After the party disbanded, the husband and pregnant wife loaded by bike onto the roof of their car and drove us to May's friend's house, Tiffany, where we would spend the night. The house wasn't too far away, but it was dark and I did not have confidence both in the security of riding on the road as well as my ability to find the house, which is a bit off the beaten path, back inside a neighborhood on some rough dirt roads.

I immediately went off to take a shower. Afterwards, I sat around with May, Tiffany and their friends, Carlos and Miguel and chatted late into the evening. They played a variety of latin music on a portable speaker, occasionally getting up to dance. 
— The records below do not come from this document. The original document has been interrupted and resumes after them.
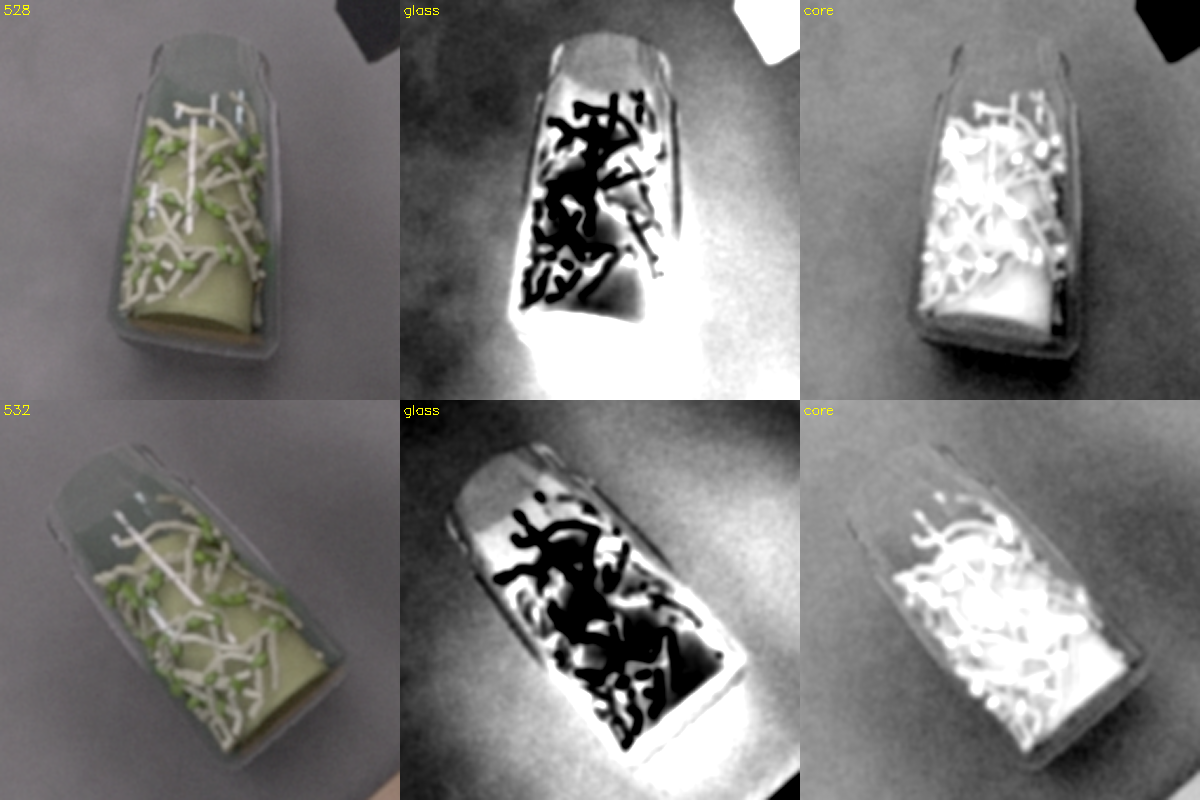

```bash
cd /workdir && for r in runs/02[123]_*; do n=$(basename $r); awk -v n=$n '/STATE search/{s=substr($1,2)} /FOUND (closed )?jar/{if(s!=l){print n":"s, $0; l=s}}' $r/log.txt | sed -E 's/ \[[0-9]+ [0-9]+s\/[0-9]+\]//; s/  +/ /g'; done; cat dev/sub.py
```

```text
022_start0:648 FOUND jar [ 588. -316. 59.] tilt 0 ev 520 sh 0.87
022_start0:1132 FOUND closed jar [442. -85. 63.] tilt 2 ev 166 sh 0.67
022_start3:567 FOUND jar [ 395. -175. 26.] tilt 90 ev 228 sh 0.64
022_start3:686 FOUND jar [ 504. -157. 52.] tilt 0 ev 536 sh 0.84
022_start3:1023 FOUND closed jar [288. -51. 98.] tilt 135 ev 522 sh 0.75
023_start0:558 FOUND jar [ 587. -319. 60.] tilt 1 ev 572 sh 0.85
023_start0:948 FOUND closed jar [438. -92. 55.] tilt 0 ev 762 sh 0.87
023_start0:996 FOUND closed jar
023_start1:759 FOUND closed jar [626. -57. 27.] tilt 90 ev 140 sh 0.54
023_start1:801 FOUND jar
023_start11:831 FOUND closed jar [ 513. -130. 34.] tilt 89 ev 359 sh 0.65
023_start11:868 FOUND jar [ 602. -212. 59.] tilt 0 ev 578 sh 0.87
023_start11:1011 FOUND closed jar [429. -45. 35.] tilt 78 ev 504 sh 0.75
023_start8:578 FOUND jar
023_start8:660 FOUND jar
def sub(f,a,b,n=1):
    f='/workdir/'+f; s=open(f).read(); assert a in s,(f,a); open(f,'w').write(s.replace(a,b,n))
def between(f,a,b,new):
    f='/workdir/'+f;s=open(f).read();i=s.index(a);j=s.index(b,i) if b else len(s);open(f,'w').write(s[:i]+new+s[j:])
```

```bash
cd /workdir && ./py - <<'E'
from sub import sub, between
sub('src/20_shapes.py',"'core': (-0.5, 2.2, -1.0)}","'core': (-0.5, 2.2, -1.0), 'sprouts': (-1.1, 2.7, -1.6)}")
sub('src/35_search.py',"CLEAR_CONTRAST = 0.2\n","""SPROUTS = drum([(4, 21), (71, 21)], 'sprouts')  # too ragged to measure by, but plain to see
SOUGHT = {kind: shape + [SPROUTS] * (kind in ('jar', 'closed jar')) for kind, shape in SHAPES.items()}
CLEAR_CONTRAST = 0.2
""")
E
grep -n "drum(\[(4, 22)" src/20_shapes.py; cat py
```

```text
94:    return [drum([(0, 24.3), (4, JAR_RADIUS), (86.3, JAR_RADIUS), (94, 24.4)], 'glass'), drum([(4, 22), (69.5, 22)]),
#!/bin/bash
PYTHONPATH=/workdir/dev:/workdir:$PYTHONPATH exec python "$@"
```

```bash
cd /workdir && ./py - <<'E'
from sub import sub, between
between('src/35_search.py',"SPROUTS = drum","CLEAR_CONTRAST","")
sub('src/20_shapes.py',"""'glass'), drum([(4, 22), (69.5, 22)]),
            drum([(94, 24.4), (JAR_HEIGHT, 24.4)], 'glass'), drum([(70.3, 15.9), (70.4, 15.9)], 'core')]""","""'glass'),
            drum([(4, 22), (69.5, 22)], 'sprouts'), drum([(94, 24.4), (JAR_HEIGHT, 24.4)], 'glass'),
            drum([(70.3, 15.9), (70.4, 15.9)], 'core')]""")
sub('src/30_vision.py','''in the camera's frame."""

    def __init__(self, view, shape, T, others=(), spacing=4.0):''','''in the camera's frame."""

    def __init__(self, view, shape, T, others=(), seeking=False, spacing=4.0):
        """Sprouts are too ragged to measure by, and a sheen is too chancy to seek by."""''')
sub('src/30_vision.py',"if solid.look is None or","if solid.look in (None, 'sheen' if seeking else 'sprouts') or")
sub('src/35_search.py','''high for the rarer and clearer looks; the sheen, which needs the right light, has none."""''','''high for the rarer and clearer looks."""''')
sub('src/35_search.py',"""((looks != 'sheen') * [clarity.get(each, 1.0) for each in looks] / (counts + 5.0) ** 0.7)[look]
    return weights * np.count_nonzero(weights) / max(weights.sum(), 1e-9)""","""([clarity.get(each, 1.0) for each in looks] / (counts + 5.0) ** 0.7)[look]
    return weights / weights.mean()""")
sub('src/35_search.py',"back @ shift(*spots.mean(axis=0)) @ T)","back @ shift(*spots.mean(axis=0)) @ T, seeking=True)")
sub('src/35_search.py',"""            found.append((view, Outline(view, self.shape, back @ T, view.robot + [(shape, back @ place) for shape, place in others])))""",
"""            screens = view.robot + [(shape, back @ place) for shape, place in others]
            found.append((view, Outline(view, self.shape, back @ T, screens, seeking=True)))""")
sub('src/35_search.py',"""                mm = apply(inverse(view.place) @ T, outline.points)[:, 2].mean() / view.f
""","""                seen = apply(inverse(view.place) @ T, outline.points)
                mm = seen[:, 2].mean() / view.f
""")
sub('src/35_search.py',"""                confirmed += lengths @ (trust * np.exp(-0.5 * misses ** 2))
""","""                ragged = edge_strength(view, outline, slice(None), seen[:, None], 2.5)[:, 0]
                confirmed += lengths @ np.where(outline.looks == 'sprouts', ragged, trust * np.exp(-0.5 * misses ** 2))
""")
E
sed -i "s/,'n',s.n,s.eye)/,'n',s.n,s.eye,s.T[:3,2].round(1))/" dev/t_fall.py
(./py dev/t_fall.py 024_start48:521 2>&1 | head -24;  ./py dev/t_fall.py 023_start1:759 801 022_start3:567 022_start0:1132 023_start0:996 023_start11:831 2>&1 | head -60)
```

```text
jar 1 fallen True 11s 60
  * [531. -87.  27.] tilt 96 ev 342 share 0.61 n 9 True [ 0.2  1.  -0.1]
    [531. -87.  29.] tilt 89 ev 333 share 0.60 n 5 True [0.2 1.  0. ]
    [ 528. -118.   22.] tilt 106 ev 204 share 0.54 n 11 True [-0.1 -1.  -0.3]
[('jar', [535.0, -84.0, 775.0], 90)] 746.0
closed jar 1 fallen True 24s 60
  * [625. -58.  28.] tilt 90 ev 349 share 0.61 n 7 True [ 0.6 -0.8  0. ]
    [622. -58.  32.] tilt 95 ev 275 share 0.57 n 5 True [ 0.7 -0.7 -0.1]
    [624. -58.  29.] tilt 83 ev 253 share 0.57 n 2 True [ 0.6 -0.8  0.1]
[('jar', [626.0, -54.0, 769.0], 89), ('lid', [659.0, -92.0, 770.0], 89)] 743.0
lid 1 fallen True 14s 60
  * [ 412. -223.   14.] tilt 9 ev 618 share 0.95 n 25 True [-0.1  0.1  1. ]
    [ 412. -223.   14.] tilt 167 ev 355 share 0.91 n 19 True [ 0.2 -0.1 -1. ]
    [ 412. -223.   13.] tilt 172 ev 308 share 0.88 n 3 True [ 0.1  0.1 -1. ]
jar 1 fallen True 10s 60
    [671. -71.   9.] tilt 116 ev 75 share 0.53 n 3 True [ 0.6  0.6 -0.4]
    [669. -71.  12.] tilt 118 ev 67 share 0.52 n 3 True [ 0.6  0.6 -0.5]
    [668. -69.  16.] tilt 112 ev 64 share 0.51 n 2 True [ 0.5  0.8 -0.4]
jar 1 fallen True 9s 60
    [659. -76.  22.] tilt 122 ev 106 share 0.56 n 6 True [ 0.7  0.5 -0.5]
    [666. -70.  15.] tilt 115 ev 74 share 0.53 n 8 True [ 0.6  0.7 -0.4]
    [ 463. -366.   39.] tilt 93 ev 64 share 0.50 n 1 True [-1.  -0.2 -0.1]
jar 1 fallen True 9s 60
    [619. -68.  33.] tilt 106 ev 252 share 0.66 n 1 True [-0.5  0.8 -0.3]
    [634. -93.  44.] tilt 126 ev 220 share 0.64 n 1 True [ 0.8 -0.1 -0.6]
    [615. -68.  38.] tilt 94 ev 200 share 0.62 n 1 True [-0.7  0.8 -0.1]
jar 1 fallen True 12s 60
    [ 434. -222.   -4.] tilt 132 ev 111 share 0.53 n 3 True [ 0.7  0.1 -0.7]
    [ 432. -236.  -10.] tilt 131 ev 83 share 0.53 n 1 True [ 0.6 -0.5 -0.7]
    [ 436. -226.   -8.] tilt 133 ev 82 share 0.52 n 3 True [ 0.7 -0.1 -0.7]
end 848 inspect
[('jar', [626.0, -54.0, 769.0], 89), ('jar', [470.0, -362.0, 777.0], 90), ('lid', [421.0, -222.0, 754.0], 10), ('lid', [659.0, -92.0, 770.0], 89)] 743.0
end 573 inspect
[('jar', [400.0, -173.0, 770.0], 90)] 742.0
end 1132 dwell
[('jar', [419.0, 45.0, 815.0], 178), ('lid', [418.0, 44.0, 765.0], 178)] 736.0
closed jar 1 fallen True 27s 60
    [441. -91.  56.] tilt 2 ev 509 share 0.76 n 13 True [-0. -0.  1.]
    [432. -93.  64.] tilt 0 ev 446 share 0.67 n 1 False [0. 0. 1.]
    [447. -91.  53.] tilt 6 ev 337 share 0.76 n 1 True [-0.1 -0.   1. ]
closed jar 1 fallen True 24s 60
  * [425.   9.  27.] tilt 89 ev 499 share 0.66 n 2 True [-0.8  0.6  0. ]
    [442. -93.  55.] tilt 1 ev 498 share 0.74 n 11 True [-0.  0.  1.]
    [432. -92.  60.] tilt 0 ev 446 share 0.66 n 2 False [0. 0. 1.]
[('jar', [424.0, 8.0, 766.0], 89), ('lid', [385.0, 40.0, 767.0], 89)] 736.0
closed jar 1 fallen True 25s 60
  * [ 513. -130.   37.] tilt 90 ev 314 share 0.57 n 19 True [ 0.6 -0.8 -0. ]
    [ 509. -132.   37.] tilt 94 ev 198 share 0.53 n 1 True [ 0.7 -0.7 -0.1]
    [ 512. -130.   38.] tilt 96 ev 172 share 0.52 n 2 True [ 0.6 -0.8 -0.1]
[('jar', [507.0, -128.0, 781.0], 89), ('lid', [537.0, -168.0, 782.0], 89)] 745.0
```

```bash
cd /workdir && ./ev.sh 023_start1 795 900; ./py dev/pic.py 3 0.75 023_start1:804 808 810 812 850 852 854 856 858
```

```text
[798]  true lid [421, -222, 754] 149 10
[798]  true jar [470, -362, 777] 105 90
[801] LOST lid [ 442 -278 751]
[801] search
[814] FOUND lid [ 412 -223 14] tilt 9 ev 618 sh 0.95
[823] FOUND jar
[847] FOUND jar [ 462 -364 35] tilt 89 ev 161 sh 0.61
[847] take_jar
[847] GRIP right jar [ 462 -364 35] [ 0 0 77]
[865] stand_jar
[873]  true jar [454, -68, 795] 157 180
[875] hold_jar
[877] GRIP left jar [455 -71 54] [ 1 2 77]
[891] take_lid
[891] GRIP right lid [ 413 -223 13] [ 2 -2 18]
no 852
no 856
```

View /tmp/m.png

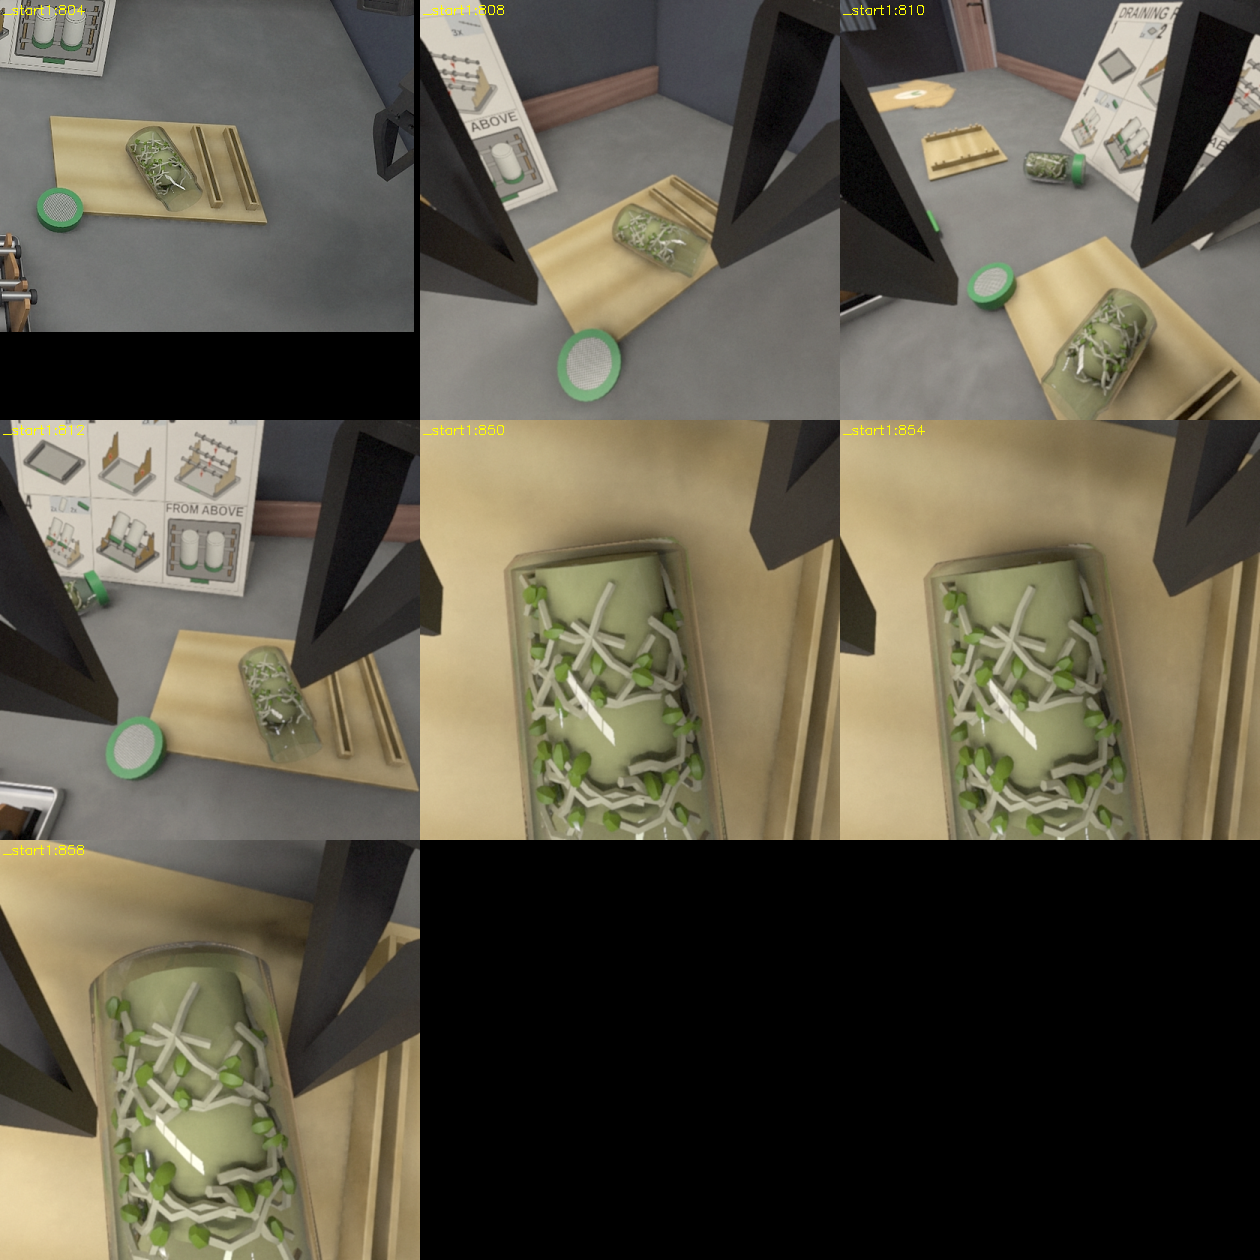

May works for her father's business fitting leather products for horses as well as fitted clothing accessories like utility belts. Tiffany has a degree as a registered nursing assistant, however she cannot find local work in her field, so she works as a hair stylist. Carlos described his job as "indentured servitude" and works for an extremely low wage and long hours at a gas station - usually from 5am-7pm with no breaks. Sunday was his only day where he did not start at 5, he started at 11. So he could hang out with us, but it seemed like this was unusual for him and he didn't seem too happy about his position as a whole. Miguel had been in a similar situation, however he informed us that he wanted to avoid these difficult jobs and a friend of his had invited him to work at a restaurant in New Jersey. So he explained to me how he was planning to make his way through Central America to Mexico on his motorcycle and find a way to cross into the US and make it to New Jersey. Everyone had some kind of personal connection who had made a similar trek, including May, whose mother made the difficult journey 8 years ago and has been living in Virginia ever since, working at a restaurant. They have not seen each other during that entire time, but she talks with her mother every day and she receives money regularly thanks to the very favorable exchange rate. These kinds of situations are very common, as US visas are difficult to acquire, but dire economic situations cause people to take drastic measures.
 
Unfortunately, there was no power in the house and after a long day of intense heat exposure, I was unable to cool down properly. Usually I am used to having a fan blow on me at night. The temperature got down to about 87 and I got a bit sick, a small bout of heat stroke. At about 4 in the morning, I recognized that I would not be able to ride out the next day, I needed more sleep and a bit of rest.